Мравинский, глубоко убежденный в ценности новой симфонии, сразу включил ее в свой постоянный репертуар и исполнял неоднократно. За границей первым представил Шестую Леопольд Стоковский, который уже в 1940 году исполнил ее несколько раз, а при случае так отозвался о ней: «С каждой новой симфонией Шостакович проявляет себя как растущий мастер, беспрерывно развивающий свою творческую фантазию и музыкальное самосознание. В Шестой симфонии он достиг новых глубин — особенно в первой части. Тут встречаются гармонические последовательности и мелодические обороты замечательной выразительности, очень оригинальные по звучанию. При первом прослушивании они звучат странно и даже непонятно, их значение как бы скрыто от нас. Но после того как эта музыка прослушана в третий, в четвертый раз, становится ясной и ее необыкновенная глубина выразительности…»[293]
Вскоре в Соединенных Штатах появилась грамзапись симфонии, которую, впрочем, Шостакович оценил крайне негативно, выразив огорчение по этому поводу в письме к Соллертинскому.
Сегодня Шестая действительно представляется одной из «малых» симфоний Шостаковича, являясь, тем не менее, эффектным, увлекательным и мастерски написанным сочинением. С годами она приобрела большую популярность, и сейчас ее можно встретить в концертных программах известнейших оркестров и дирижеров всего мира. Многие идеи из нее Шостакович использовал в следующих произведениях, и прежде всего в Девятой симфонии.
Вскоре после завершения Шестой симфонии, еще в 1939 году, Шостакович взялся за необычную работу — новую оркестровку «Бориса Годунова» Мусоргского. Как известно, кроме двух вариантов оперы, написанных и инструментованных ее создателем, существует ее редакция, выполненная Римским-Корсаковым. Она имела целью «исправить» многие музыкальные «неправильности» и затушевать кажущуюся скудость оригинальной оркестровки. Первоначально, в 1896 году, Римский-Корсаков переработал «Бориса» и заново инструментовал его, сделав много купюр и дописав фрагменты для заполнения пробелов, появившихся вследствие этих сокращений. В 1906 году он дополнил и несколько изменил свою редакцию. Обе эти версии лишили оперу ее изначальной оригинальности и суровости, делая ее более академичной и традиционной благодаря стиранию и сглаживанию свойственных Мусоргскому музыкальных шероховатостей.

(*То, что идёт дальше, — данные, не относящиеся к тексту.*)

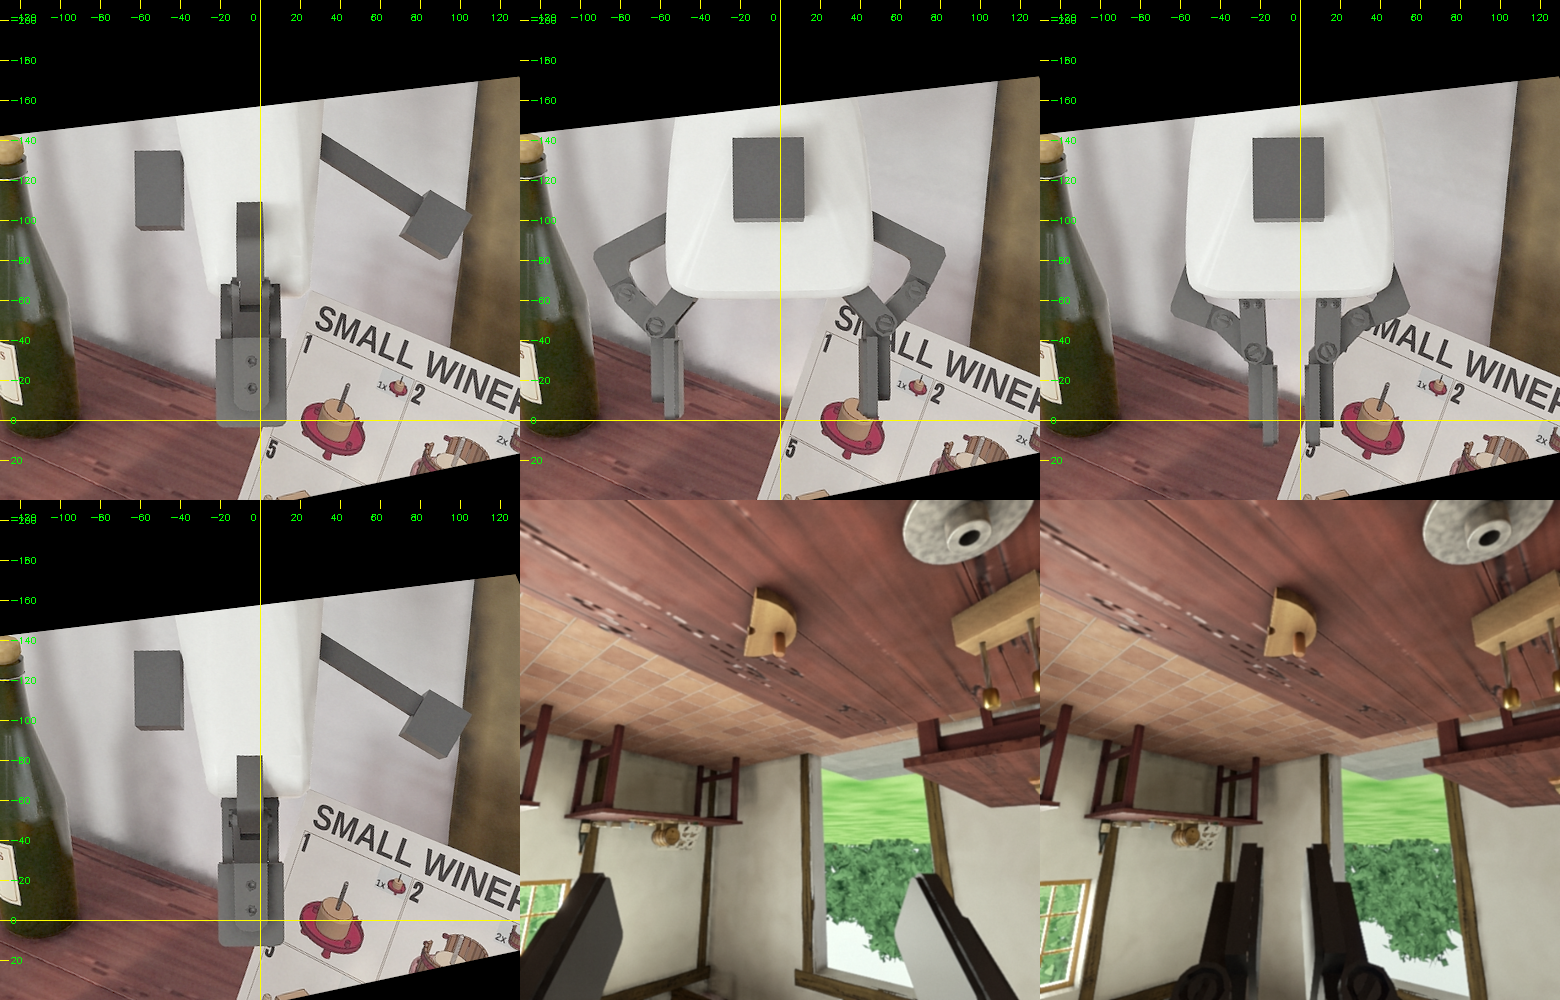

Шостакович писал о своей новой работе:
«Я благоговею перед Мусоргским, считаю его величайшим русским композитором. Как можно глубже вникнуть в первоначальный творческий замысел гениального композитора, раскрыть этот замысел и донести его до слушателей — такова была задача. <…> Я стремился достигнуть большего симфонического развития оперы, дать оркестру роль большую, чем только сопровождение певцов. <…> Жестоко ошибаются те, кто думает, что я в этой оркестровке не оставил камня на камне. Работал я над новой редакцией следующим образом. Передо мной лежали партитуры Мусоргского и Римского-Корсакова, но я не смотрел в них. Я заглядывал лишь в клавир Мусоргского и делал оркестровку целыми актами. Затем уже сравнивал написанное мною с партитурами двух композиторов. И если находил, что у них то или иное место сделано лучше, а у меня получилось хуже, немедленно восстанавливал лучшее.